Résultat ? Un père de famille dont le fils était un copain d’un gamin violé, a vu rouge quand il a cru reconnaître à Montreuil le « violeur des stades ». Placé en garde à vue, il nie être à l’origine du lynchage mais la victime affirme que c’est ce dernier qui l’a d’abord agressé en lui tirant dessus. D’après la police, le père de famille l’aurait poursuivi et blessé de deux coups de feu puis plusieurs dizaines de personnes se sont acharnées sur le Maghrébin qui s’exprime mal en Français et qui ne réside pas en France. Coups de pied, coups de poing, insultes, les gens se sont déchaînés. La police, prévenue, est vite arrivée sur les lieux et un policier a déclaré : « si la patrouille était arrivée cinq minutes plus tard, les conséquences auraient pu être encore plus dramatiques ».
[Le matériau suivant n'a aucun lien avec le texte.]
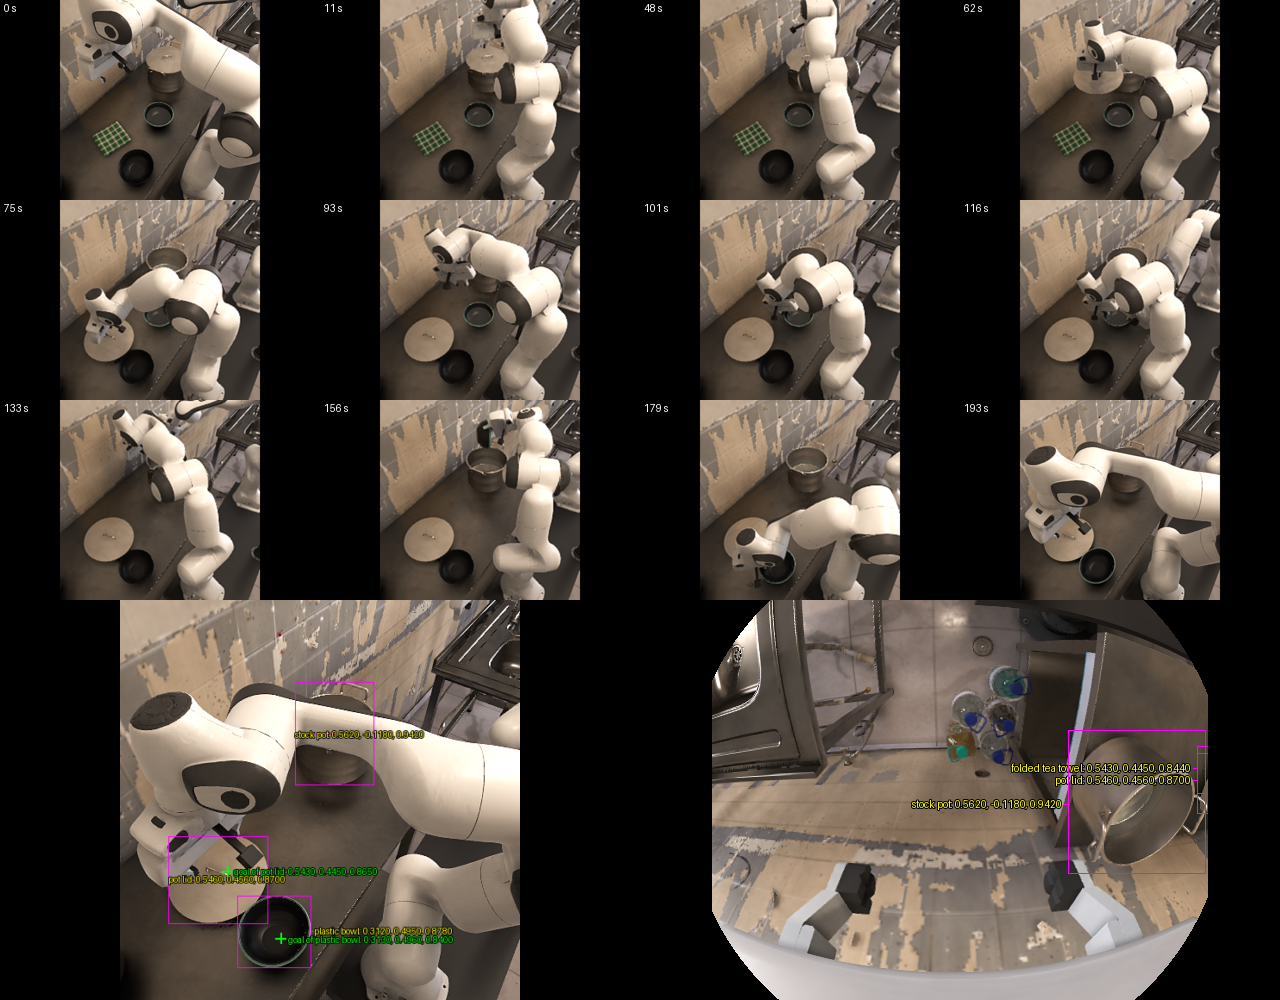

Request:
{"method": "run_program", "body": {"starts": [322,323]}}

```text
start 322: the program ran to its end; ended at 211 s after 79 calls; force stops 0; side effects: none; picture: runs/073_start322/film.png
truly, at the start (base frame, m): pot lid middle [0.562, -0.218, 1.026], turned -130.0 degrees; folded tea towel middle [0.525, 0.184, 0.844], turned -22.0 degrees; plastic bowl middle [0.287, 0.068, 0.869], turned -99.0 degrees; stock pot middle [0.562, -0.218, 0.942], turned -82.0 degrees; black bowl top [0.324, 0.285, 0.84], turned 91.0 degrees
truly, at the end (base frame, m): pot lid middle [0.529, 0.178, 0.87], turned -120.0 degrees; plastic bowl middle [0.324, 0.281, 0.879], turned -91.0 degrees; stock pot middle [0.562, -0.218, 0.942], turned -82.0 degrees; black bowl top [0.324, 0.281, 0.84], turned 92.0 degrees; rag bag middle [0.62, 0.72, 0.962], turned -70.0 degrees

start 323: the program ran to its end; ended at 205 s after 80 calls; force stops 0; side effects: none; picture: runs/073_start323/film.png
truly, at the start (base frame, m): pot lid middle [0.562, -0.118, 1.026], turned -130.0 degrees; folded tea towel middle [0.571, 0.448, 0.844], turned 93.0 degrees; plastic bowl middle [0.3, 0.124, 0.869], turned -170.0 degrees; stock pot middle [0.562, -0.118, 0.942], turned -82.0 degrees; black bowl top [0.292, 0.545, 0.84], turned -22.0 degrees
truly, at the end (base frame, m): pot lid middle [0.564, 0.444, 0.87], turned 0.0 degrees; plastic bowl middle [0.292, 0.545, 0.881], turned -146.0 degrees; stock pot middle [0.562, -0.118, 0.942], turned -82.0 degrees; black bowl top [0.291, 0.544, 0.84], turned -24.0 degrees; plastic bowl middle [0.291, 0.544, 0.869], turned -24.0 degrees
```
Quant au vrai suspect, il se nomme Halim Taguine et était recherché par la sûreté départementale. Il a été interpellé une semaine plus tard, le 19 mars.
La victime est traumatisée et subit trente jours d’interruption temporaire de travail.
Cette triste histoire rend compte une fois de plus qu’en France il y a des lois et qu’on ne peut se faire justice soi-même. D’autre part… Comment une photo d’un présumé suspect peut-elle ainsi circuler librement ? Cette question est en elle-seule, très inquiétante tout comme l’attitude de ces dizaines de personnes s’acharnant sur un pauvre bougre sans défense…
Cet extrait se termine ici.